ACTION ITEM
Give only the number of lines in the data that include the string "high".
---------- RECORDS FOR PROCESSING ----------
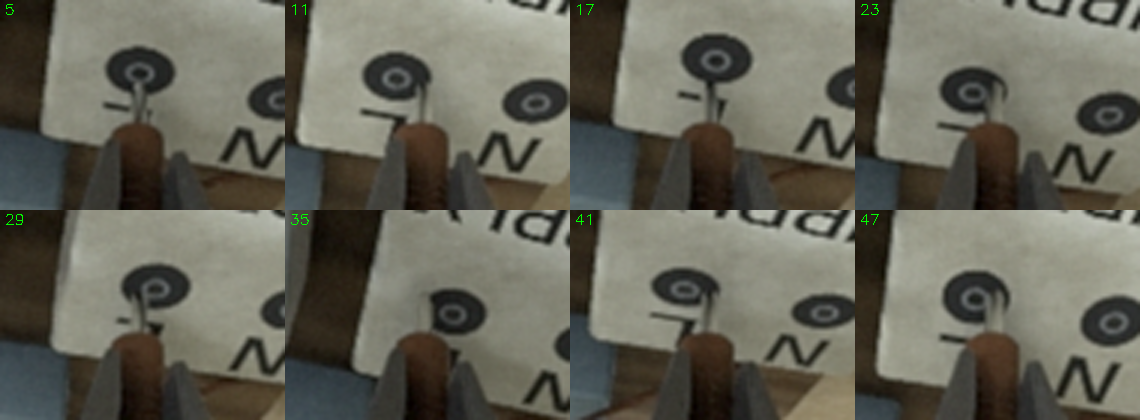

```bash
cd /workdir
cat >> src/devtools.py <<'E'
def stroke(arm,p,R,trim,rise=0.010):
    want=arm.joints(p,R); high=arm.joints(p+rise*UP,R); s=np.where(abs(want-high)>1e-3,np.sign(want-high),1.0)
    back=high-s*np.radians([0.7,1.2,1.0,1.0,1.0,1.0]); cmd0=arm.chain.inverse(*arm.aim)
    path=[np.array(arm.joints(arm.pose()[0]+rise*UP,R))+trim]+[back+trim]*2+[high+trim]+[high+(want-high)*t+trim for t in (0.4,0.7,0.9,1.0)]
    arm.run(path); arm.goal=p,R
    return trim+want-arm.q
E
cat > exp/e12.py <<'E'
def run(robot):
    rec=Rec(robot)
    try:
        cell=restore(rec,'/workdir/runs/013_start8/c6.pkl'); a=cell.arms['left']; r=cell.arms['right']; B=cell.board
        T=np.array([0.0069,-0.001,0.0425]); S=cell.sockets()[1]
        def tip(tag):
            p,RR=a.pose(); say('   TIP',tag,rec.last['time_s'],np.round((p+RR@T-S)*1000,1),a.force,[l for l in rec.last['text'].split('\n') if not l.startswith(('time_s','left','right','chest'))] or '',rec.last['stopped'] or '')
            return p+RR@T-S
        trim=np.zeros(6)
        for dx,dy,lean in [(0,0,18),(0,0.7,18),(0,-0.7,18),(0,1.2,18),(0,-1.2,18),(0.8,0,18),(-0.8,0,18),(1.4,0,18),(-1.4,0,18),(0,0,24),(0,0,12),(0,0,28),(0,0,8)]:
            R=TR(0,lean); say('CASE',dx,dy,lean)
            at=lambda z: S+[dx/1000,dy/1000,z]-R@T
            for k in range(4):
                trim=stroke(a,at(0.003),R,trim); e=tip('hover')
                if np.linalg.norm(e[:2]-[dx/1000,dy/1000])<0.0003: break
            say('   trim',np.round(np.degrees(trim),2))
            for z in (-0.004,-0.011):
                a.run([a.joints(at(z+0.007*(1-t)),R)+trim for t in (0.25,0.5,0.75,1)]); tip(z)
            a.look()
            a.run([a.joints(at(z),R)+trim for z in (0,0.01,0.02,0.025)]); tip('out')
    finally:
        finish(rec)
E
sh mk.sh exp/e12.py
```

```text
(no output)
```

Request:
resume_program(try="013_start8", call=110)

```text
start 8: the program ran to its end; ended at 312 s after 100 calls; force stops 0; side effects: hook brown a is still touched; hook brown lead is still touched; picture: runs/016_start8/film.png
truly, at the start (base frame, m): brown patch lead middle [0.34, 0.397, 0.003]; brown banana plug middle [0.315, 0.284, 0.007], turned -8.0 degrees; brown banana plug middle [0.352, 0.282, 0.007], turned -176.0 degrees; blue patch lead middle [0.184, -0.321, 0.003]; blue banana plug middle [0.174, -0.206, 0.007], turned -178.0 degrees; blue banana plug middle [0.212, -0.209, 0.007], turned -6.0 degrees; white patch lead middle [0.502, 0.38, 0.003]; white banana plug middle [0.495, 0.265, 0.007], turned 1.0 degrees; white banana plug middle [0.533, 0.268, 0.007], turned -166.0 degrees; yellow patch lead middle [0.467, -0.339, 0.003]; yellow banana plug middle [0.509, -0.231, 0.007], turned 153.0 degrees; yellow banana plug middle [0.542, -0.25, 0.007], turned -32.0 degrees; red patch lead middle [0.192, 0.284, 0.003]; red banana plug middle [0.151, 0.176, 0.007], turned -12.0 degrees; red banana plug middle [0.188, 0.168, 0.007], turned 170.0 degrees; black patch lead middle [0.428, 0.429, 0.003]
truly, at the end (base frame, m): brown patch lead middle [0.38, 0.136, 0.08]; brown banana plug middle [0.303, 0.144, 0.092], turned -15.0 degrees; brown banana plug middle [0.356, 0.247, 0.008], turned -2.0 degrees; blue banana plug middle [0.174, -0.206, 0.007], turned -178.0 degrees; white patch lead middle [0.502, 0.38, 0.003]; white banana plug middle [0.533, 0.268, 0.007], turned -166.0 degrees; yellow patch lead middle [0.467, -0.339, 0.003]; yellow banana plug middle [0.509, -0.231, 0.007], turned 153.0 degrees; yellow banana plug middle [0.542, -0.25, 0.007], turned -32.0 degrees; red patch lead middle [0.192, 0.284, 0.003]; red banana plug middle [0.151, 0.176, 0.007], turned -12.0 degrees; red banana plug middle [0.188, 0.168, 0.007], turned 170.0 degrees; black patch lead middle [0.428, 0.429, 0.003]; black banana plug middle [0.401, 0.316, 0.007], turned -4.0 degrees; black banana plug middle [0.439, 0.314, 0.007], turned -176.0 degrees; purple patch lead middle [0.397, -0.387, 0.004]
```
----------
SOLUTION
3